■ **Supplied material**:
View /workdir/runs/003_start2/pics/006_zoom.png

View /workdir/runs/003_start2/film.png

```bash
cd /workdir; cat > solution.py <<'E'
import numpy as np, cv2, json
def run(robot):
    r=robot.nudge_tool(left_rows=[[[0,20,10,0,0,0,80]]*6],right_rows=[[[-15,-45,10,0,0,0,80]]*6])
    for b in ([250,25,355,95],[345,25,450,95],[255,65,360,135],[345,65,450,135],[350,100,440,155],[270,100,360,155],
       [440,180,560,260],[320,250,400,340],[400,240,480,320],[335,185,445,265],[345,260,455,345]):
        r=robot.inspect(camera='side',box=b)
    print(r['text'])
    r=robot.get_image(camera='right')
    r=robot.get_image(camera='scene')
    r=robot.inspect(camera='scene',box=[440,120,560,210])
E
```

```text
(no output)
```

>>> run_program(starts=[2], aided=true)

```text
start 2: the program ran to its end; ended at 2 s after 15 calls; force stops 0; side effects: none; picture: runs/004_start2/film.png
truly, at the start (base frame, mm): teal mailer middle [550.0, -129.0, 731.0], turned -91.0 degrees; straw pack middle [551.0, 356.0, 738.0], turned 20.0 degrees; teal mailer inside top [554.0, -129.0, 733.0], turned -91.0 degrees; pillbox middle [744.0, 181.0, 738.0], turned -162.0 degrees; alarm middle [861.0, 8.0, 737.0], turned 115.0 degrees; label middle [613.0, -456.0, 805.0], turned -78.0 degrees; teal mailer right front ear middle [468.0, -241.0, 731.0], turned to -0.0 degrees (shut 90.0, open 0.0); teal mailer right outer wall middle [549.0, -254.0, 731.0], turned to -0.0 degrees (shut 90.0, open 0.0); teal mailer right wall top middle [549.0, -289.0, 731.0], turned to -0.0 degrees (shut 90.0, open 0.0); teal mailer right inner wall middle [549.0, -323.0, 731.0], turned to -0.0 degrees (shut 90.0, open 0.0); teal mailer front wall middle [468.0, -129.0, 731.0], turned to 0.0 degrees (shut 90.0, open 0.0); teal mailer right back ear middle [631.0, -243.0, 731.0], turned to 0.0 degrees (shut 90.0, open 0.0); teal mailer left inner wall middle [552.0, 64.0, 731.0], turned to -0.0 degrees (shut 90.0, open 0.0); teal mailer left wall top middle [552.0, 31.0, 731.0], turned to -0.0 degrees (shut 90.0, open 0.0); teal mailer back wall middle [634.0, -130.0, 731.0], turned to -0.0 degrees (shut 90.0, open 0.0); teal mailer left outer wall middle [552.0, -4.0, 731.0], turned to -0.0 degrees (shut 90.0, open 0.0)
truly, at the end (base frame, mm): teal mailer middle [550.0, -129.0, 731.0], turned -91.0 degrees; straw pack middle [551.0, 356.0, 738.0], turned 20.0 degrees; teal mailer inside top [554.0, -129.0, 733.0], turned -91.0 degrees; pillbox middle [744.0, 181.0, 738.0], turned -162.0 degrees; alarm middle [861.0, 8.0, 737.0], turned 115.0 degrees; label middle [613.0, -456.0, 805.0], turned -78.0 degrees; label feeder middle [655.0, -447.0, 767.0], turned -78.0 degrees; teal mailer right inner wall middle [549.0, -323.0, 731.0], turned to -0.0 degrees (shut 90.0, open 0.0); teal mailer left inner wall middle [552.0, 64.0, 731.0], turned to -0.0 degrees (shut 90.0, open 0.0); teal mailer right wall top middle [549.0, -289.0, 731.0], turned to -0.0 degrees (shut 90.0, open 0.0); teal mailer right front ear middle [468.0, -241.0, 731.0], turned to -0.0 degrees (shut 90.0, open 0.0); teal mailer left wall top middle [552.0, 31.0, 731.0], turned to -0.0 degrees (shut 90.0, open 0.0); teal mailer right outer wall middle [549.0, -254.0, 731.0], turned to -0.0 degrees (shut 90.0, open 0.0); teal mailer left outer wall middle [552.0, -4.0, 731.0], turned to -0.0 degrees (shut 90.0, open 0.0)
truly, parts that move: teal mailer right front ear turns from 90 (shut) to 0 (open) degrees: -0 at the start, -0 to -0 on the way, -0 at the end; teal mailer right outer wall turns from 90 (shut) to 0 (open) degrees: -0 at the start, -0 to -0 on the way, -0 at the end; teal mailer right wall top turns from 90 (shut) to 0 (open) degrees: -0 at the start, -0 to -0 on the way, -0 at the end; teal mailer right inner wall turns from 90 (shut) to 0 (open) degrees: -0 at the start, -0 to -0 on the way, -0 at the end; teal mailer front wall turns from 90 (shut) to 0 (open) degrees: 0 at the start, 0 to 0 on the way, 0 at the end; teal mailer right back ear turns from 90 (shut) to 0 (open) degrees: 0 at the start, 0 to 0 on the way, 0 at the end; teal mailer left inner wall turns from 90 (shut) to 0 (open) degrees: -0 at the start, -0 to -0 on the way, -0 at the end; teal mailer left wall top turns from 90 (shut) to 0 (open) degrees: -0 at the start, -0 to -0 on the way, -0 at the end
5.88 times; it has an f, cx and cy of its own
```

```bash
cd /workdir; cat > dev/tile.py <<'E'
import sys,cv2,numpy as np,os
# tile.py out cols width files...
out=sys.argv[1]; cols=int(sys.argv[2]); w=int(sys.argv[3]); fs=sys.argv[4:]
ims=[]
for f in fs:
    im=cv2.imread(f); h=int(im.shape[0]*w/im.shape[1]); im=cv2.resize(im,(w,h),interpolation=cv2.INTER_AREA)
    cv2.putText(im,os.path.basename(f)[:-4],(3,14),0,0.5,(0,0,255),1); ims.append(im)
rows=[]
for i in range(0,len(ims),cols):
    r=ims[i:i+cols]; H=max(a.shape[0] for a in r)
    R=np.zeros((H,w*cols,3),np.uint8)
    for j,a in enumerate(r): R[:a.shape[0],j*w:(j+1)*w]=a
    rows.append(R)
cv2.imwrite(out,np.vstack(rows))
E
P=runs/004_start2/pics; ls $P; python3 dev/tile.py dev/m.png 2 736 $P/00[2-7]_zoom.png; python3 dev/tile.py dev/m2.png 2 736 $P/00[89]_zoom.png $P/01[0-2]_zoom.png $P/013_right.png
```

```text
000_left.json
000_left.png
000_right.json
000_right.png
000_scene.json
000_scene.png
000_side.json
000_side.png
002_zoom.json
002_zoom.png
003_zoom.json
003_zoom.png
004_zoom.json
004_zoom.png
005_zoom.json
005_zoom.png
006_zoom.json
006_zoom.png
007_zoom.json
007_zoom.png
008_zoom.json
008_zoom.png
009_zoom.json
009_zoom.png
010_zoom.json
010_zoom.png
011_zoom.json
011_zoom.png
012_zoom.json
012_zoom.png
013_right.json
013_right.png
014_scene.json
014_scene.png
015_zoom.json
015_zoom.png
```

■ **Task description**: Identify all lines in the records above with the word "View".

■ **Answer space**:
View /workdir/runs/003_start2/pics/006_zoom.png
View /workdir/runs/003_start2/film.png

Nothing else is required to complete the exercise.